A joint effort of WVU’s College of Law, Davis College of Agriculture, Natural Resources, and Design, and Benjamin M. Statler College of Engineering and Mineral Resources, SIPPS will support provisional patent applications of students enrolled in West Virginia colleges and universities.

With a number of courses of study and competitions encouraging entrepreneurship and innovation, the team behind the grant thought the time was right to bolster WVU’s patent resources.

Patricia Hureston Lee, visiting associate professor and director of WVU’s Entrepreneurship and Innovation Law Clinic, noted that WVU faculty have long supported students in their pursuit of protecting their intellectual property. The Benedum grant, she explained, would formalize that support and foster critical mass that may lead to even more patent support services for students.

Law clinic students, supervised by faculty, have provided intellectual property and a variety of legal services to West Virginia student competitors in the West Virginia Statewide Business Plan Competition over the past five years and, more recently, the West Virginia Technology Entrepreneurship Challenge. In the last three years, the law clinic has been an approved Trademark Clinic Pilot Project with the U.S. Patent and Trademark Office (“USPTO), whereby trademarks get expedited review.

“Our hope is that through the SIPPS pilot here at WVU, the law clinic will, in the long term, develop a patent program that will be a Patent Clinic Project of the USPTO, allowing for expedited review for patents as well,” Lee said.

According to Fonda Holehouse, teaching associate professor of agricultural and resource economics in the Davis College and one of Lee’s colleagues in the project, the SIPPS pilot will provide WVU with the resources to coordinate student innovations so that they are able to get provisional patents through outside counsel. This will help to develop a pipeline from West Virginia to the USPTO with the end goal of a fully functioning patent law clinic at WVU. It will also provide WVU law students with experience in the patent process.

“The great news is that there will be funds available for patent filings for these student innovations,” Lee said. “Also wonderful is the fact that there is finally a collaborative solution to assist students who want to obtain provisional patents.”

WVU’s status as an innovation incubator makes that coordination essential.

Holehouse has long seen the need for patent support for students.
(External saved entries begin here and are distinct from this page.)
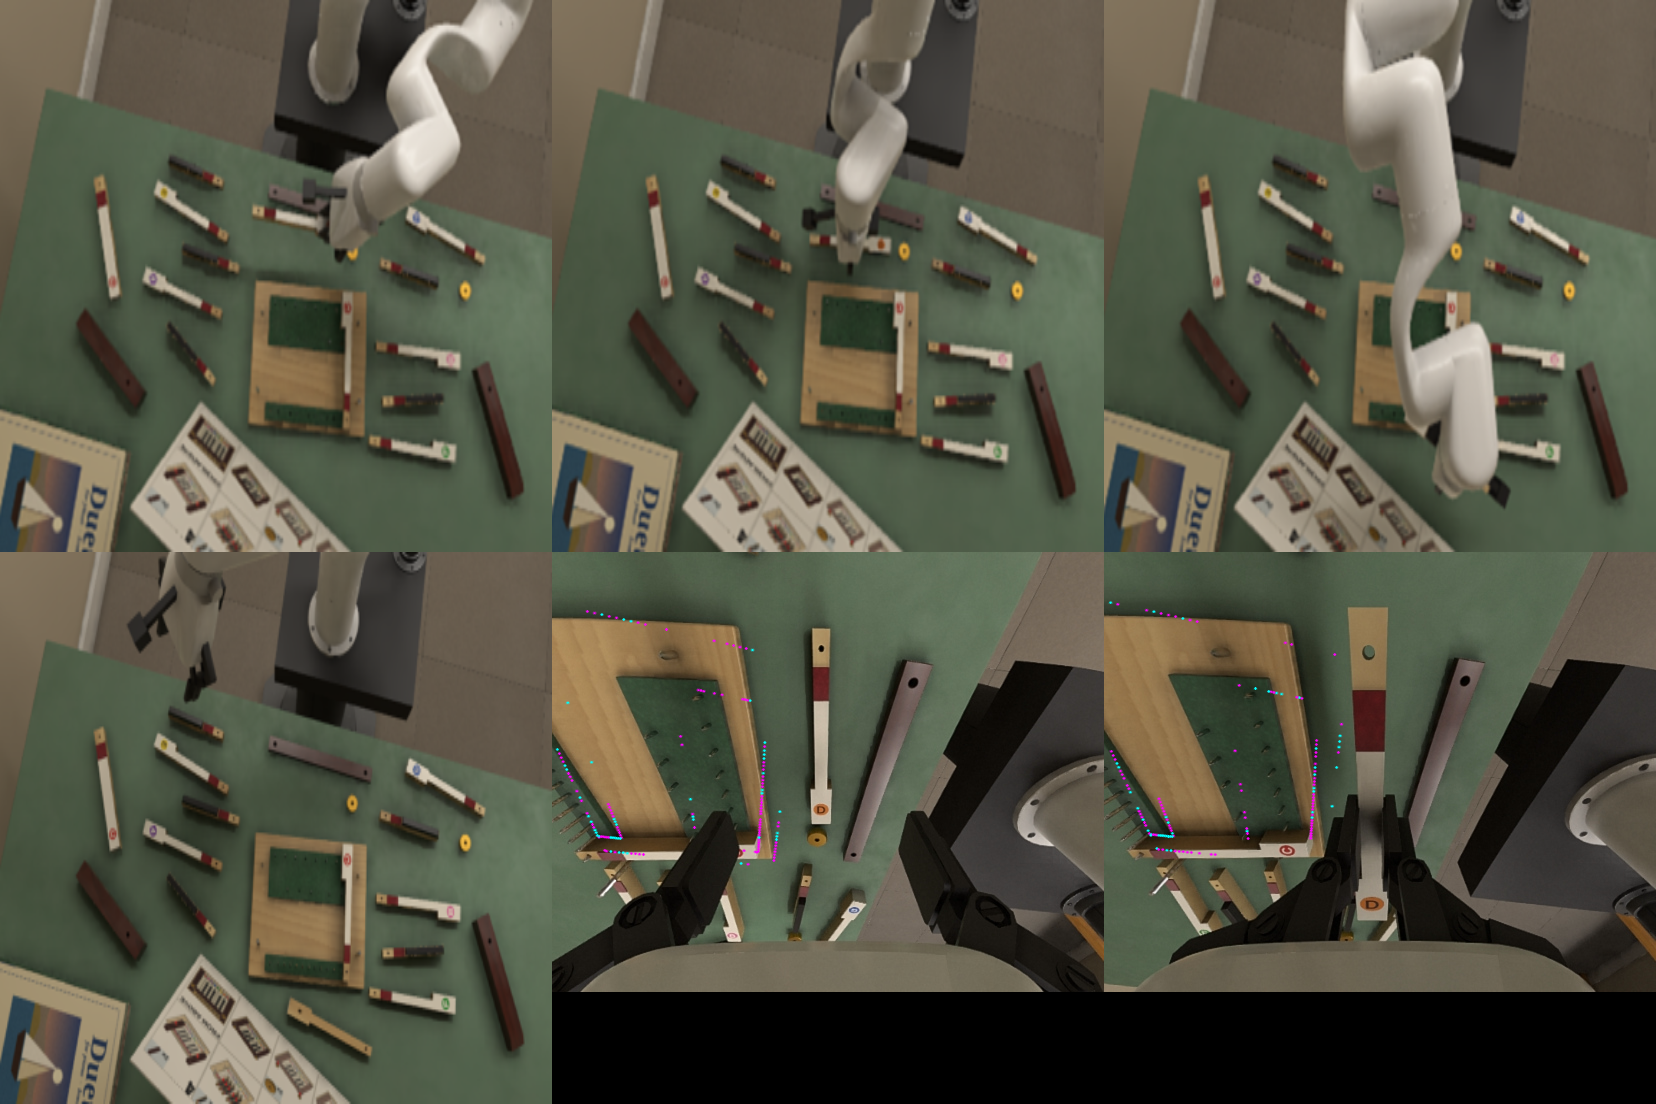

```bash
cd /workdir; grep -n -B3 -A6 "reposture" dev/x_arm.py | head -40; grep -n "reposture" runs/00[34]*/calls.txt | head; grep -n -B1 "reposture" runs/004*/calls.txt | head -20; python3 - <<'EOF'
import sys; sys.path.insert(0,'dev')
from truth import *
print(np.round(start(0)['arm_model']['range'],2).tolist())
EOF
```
She coaches teams through the West Virginia Statewide Business Plan Competition, having advised both of last year’s winners, and she knows that the need for intellectual property protection is critical.

She has also partnered with the Statler College and other entities in the creation of the West Virginia Technology Entrepreneurship Challenge, which encourages college and high school students of all academic ranks and majors to develop and commercialize innovative technology in the fields of environment, energy, engineering, medicine and the natural and applied sciences.

James Smith, professor of mechanical and aerospace engineering and director of the Center for Industrial Research Applications, represents the Statler College on the SIPPS project. Like Holehouse, he places a high value on mentoring student innovators.

“You need two things for innovation to occur,” Smith said. “You need a good idea, and you need a person with a fire in their belly.”

Smith said that the SIPPS project and resources like it will be critical to identifying those students with both idea and desire and then providing them with the services they need to get their ideas to market.

The Benedum grant was made in conjunction with A State of Minds: The Campaign for West Virginia’s University. The $750 million comprehensive campaign being conducted by the WVU Foundation on behalf of the University runs through December 2015.